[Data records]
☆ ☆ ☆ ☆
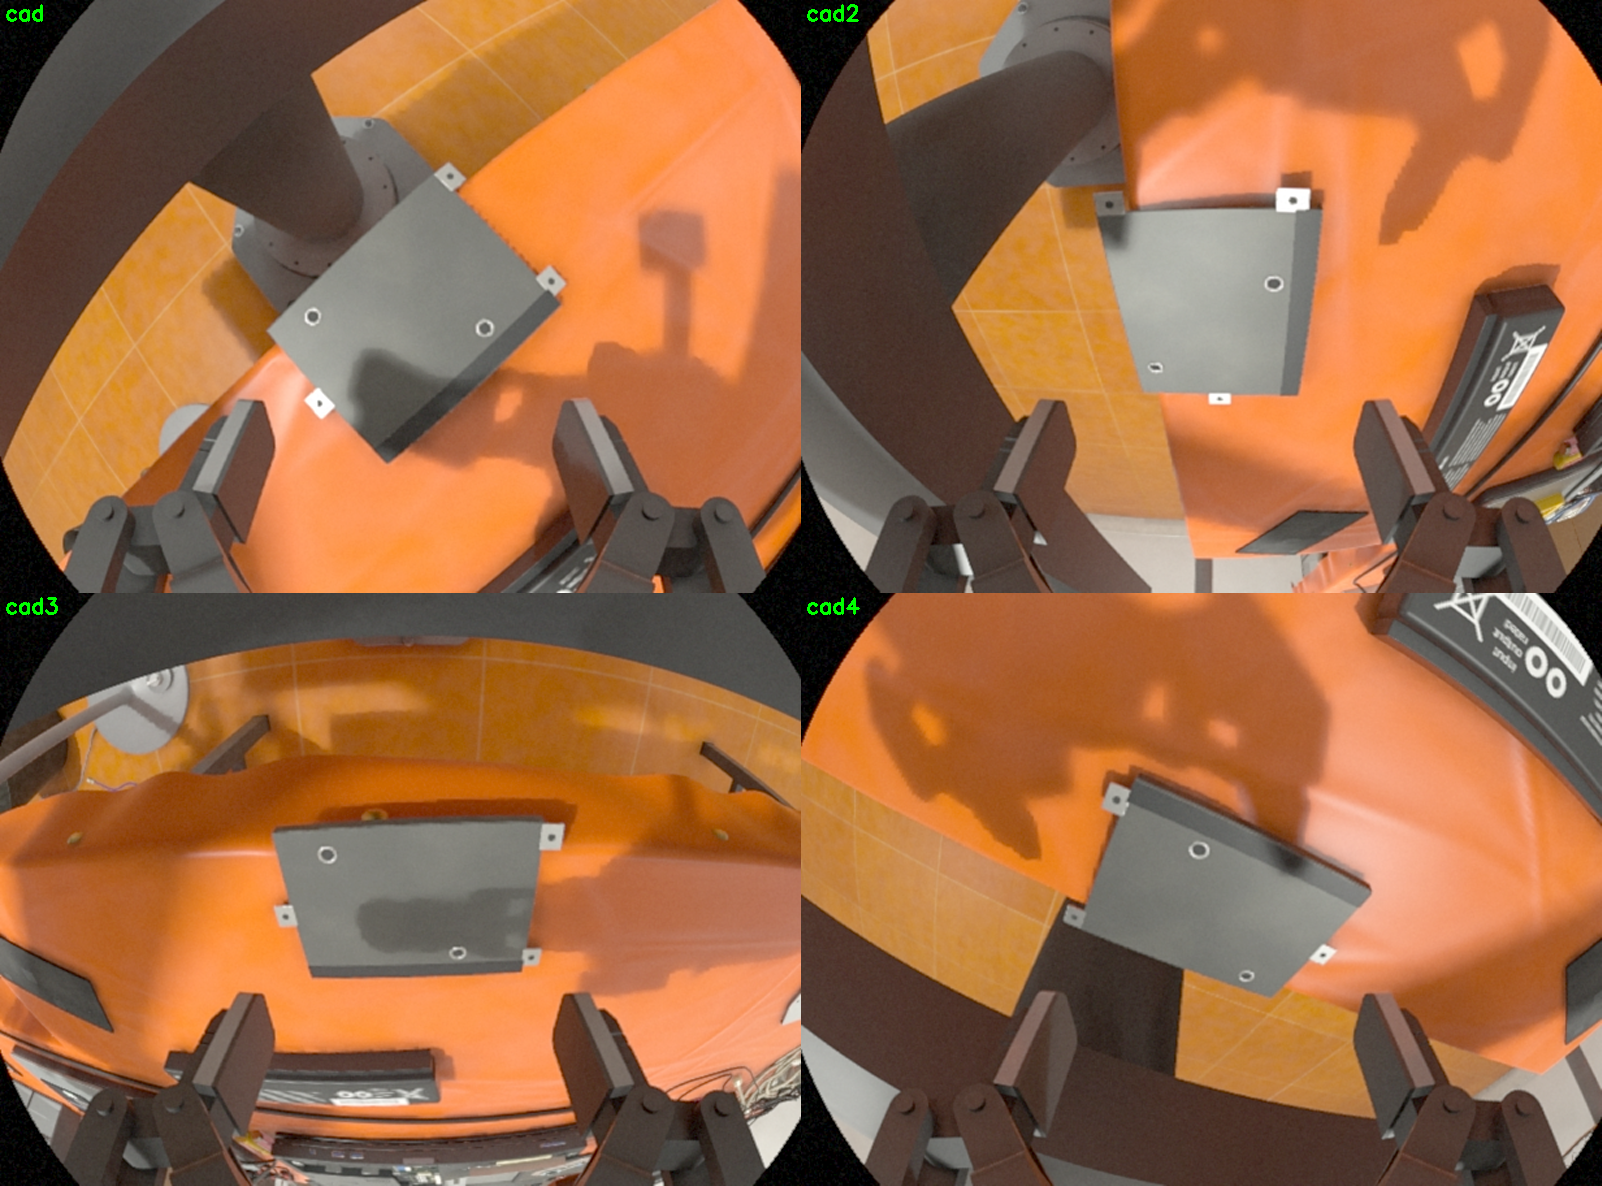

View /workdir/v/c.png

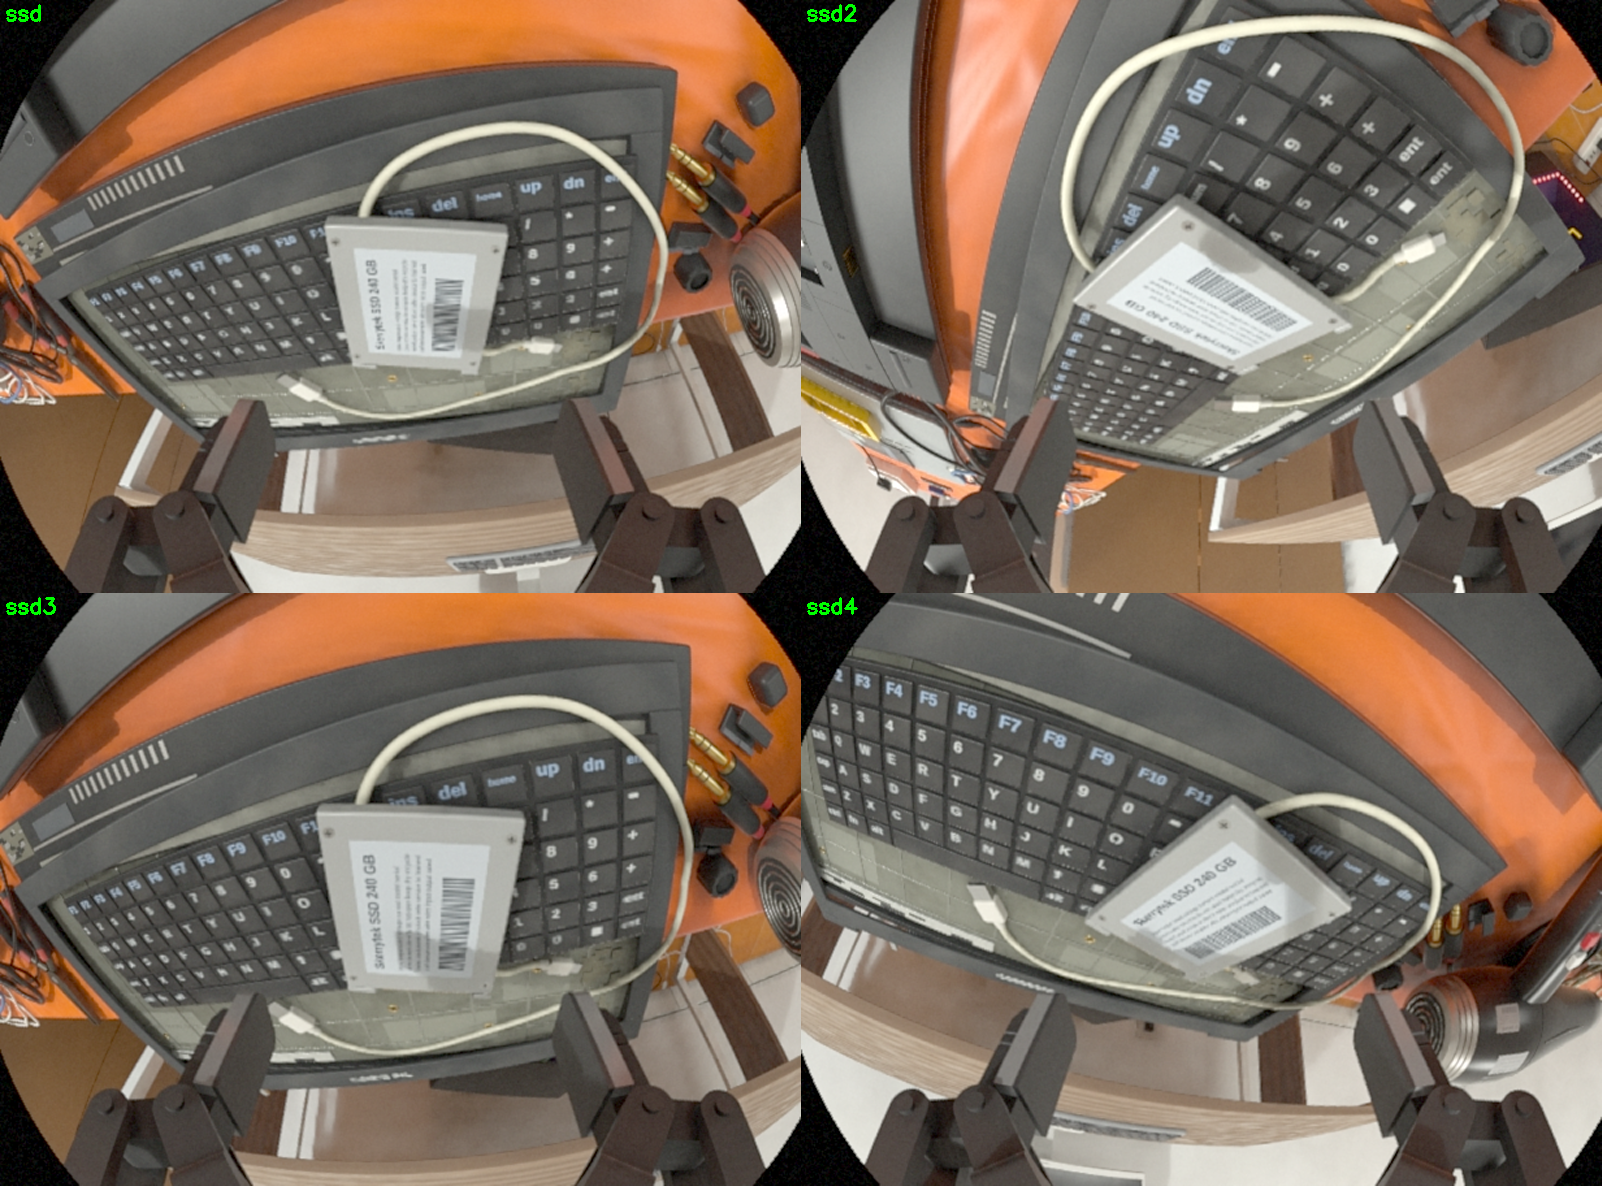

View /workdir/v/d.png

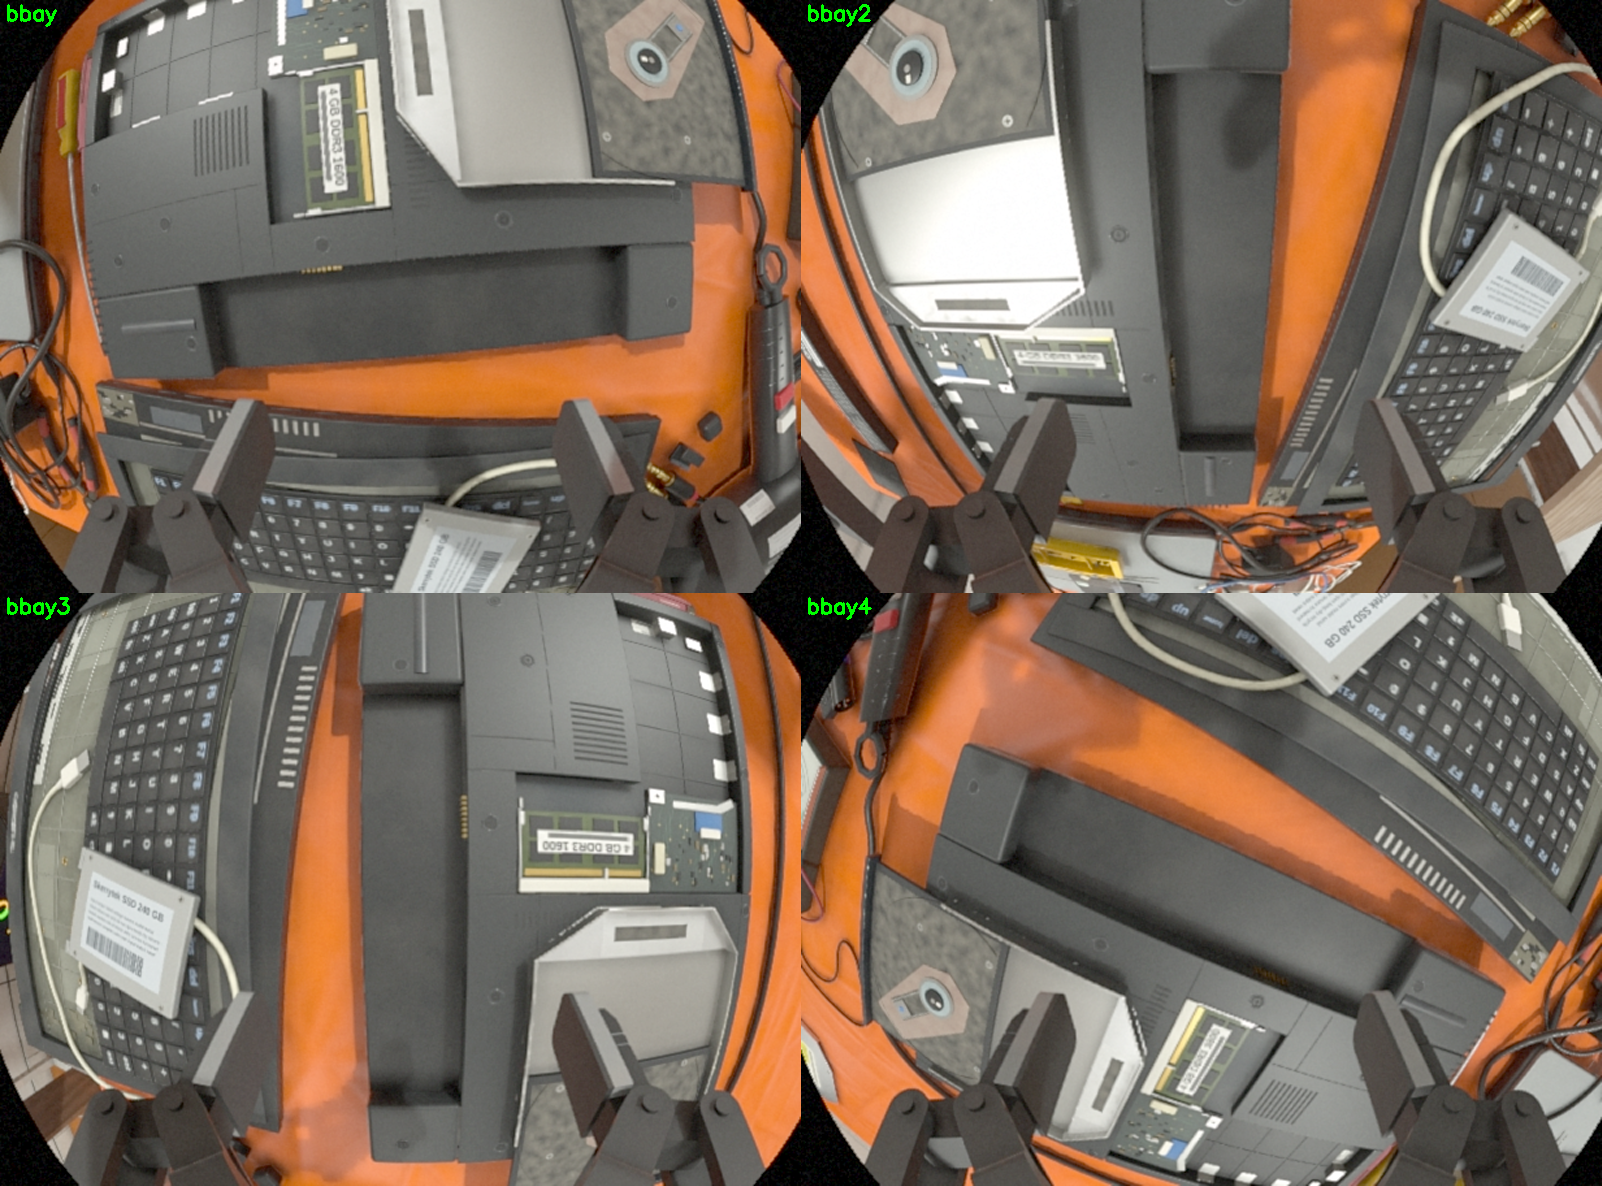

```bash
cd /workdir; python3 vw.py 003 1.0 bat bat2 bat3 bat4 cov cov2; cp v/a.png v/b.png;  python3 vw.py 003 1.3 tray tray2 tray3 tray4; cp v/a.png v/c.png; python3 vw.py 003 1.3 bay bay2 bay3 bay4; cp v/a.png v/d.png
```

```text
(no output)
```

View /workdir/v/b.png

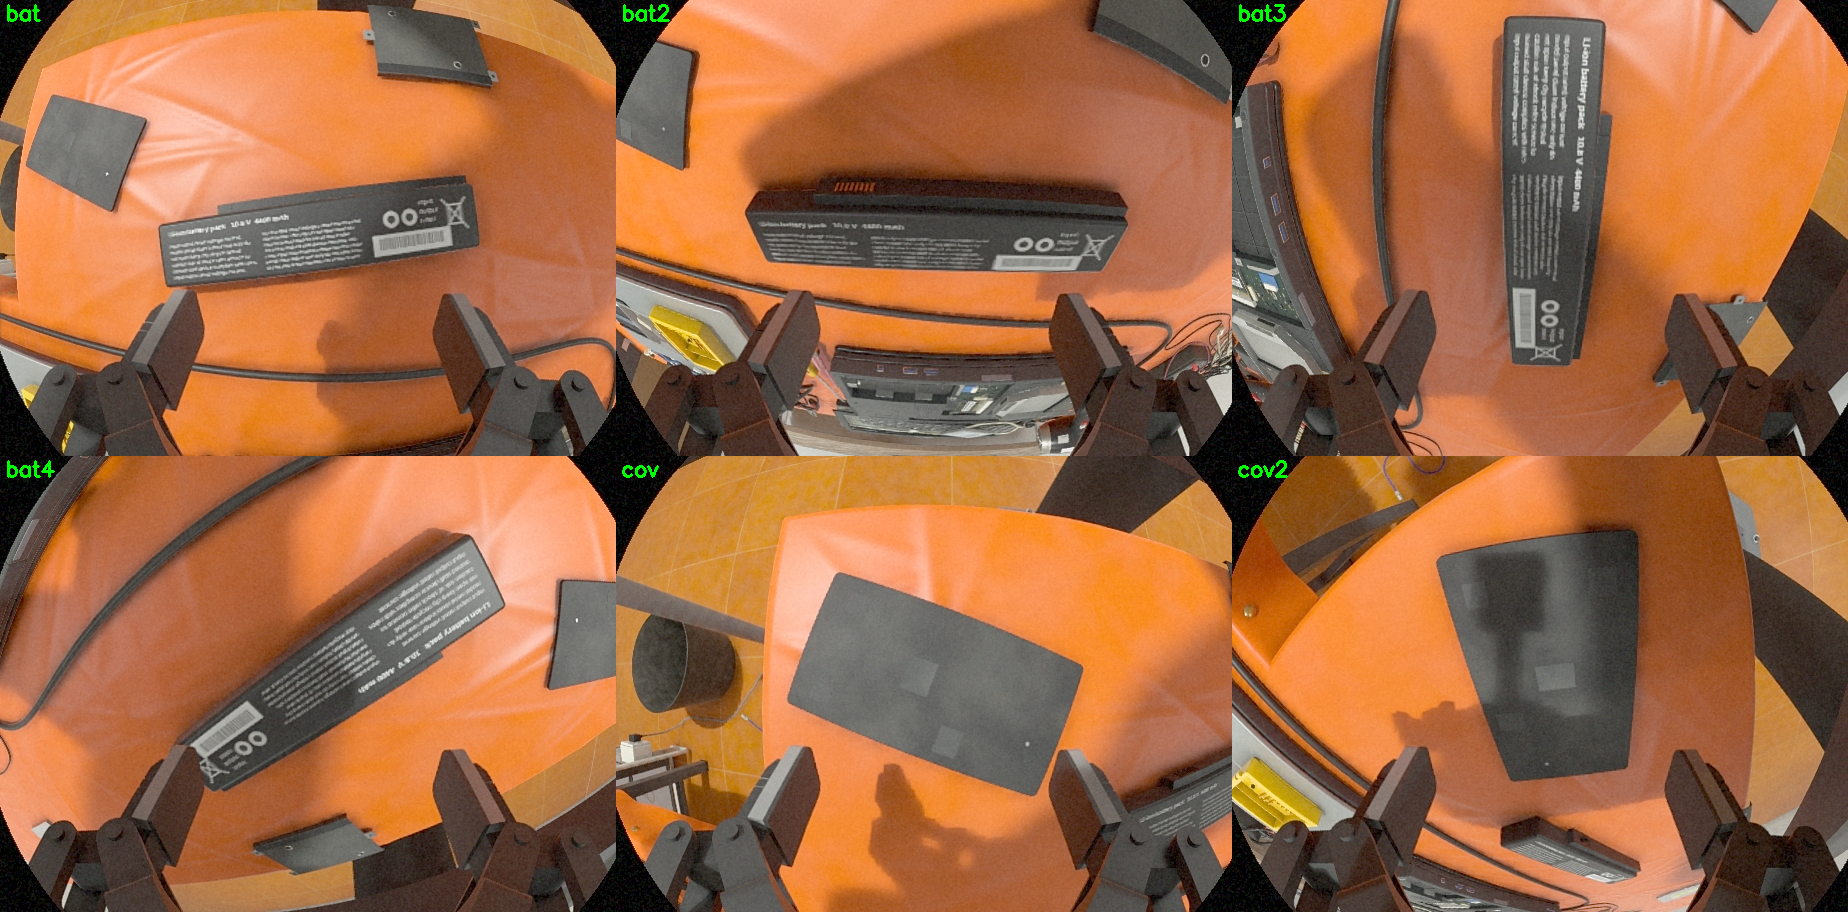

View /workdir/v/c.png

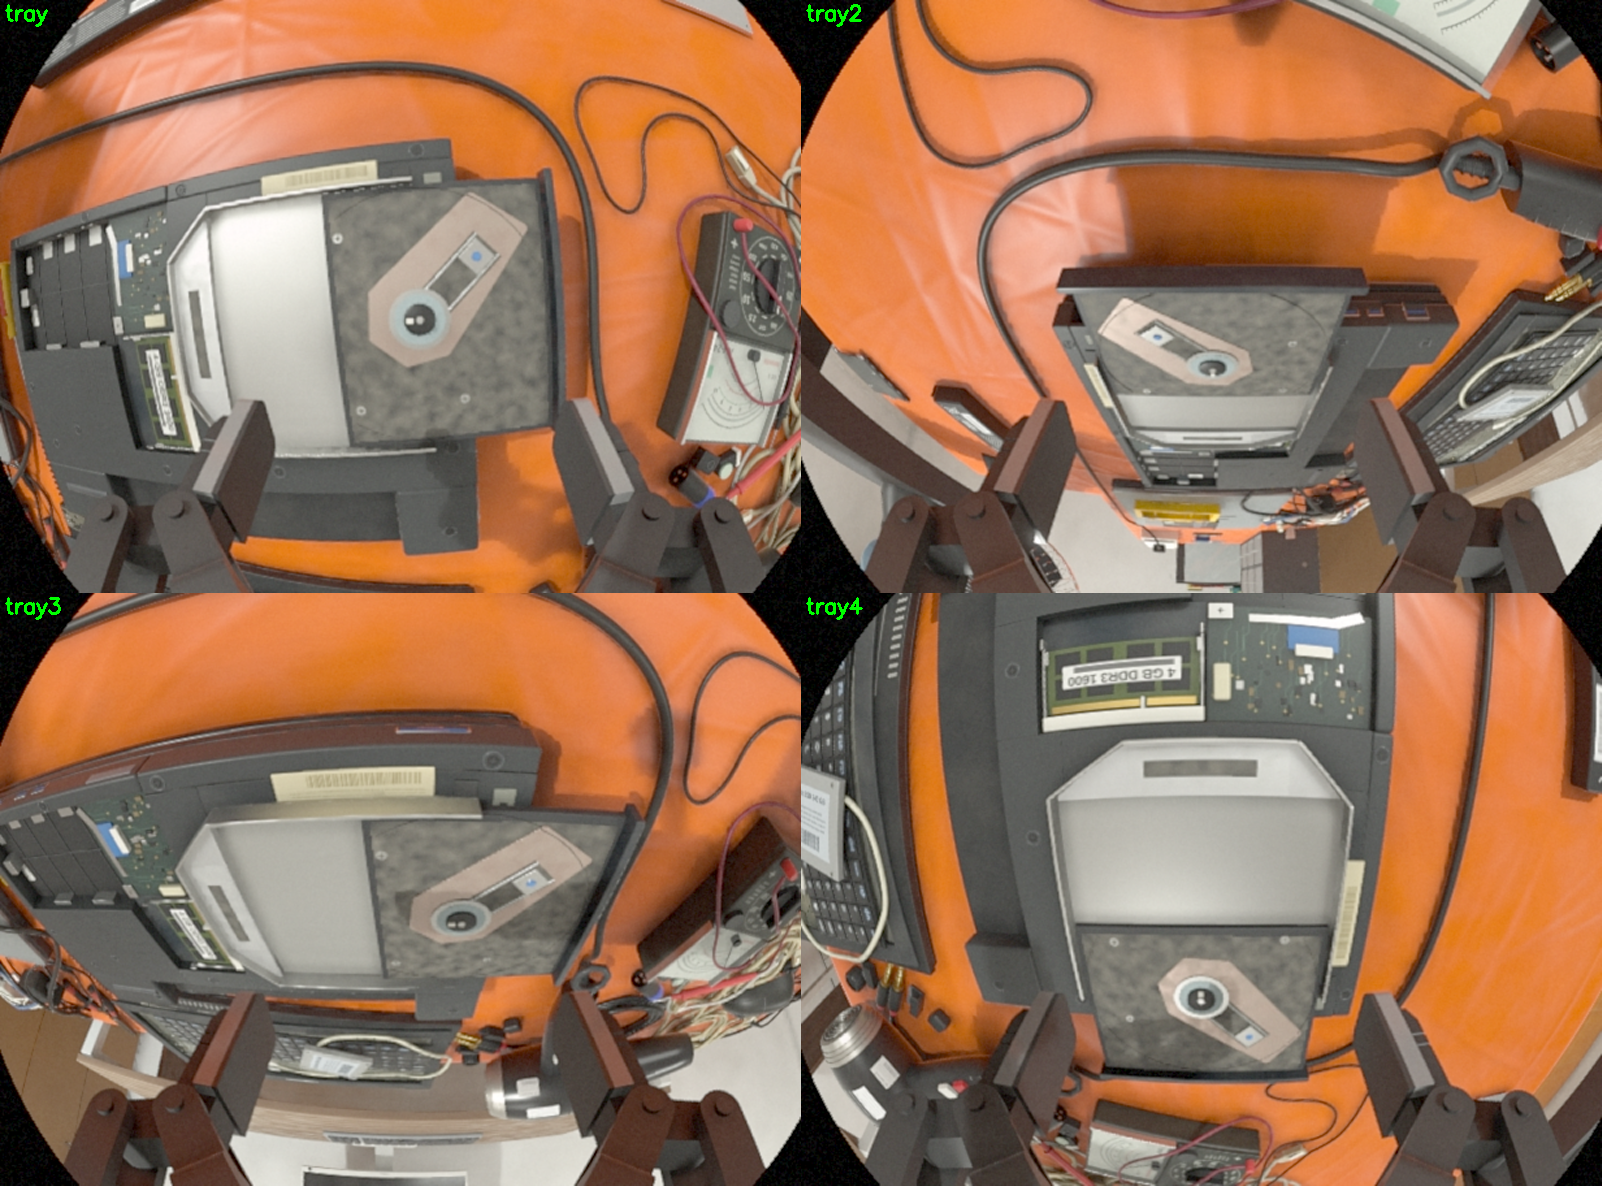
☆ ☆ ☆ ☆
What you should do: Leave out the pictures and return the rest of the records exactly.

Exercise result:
View /workdir/v/c.png


View /workdir/v/d.png


```bash
cd /workdir; python3 vw.py 003 1.0 bat bat2 bat3 bat4 cov cov2; cp v/a.png v/b.png;  python3 vw.py 003 1.3 tray tray2 tray3 tray4; cp v/a.png v/c.png; python3 vw.py 003 1.3 bay bay2 bay3 bay4; cp v/a.png v/d.png
```

```text
(no output)
```

View /workdir/v/b.png


View /workdir/v/c.png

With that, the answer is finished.